Frugal life

The great Greek philosopher Socrates believed that the wise person would instinctively lead a frugal life.

He himself would not even wear shoes; yet he constantly fell under the spell of the marketplace and would go there often to look at the wares on display.

When one of his friends asked why, Socrates said, “I love to go there and discover how many things I am perfectly happy without.”

Image: A 2004 postage stamp on Socrates from Bequia, an island in Saint Vincent and the Grenadines in the eastern Caribbean, courtesy www.philatelia.net.

Socrates (c. 470–399 BC) was a Greek philosopher from Athens who is credited as the founder of Western philosophy and among the first moral philosophers of the ethical tradition of thought. An enigmatic figure, Socrates authored no texts and is known mainly through the posthumous accounts of classical writers, particularly his students Plato and Xenophon. These accounts are written as dialogues, in which Socrates and his interlocutors examine a subject in the style of question and answer; they gave rise to the Socratic dialogue literary genre. Contradictory accounts of Socrates make a reconstruction of his philosophy nearly impossible, a situation known as the Socratic problem.

Quotes from Socrates:

Although Socrates did not write anything himself, he lives on through his quotes and the teachings of his disciples.
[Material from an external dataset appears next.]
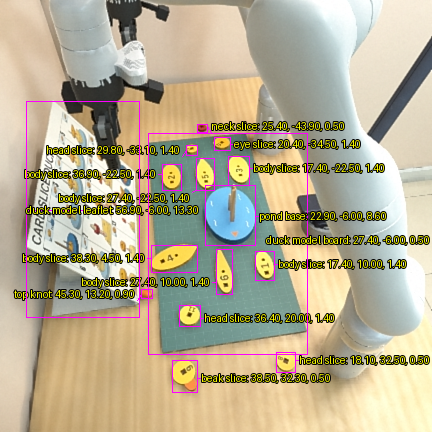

Here are some quotes from Socrates:

  • “I cannot teach anybody anything. I can only make them think.”
  • “He who is not contented with what he has, would not be contented with what he would like to have.”
  • “In childhood be modest, in youth temperate, in adulthood just, and in old age prudent.”
  • “Nature has given us two ears, two eyes, and but one tongue-to the end that we should hear and see more than we speak.”
  • “Nothing is to be preferred before justice.”
  • “I am not an Athenian, nor a Greek, but a citizen of the world.”
  • “The only good is knowledge and the only evil is ignorance.”
  • “Be slow to fall into friendship; but when thou art in, continue firm and constant.”
  • “False words are not only evil in themselves, but they infect the soul with evil.”
  • “Life contains but two tragedies. One is not to get your heart’s desire; the other is to get it.”
  • “Think not those faithful who praise all thy words and actions, but those who kindly reprove thy faults.”
  • “Beauty is a short-lived tyranny.”
  • “Strong minds discuss ideas, average minds discuss events, weak minds discuss people.”
  • “Prefer knowledge to wealth, for the one is transitory, the other perpetual.”
  • “Thou shouldst eat to live; not live to eat.”
  • “Be the kind of person that you want people to think you are.”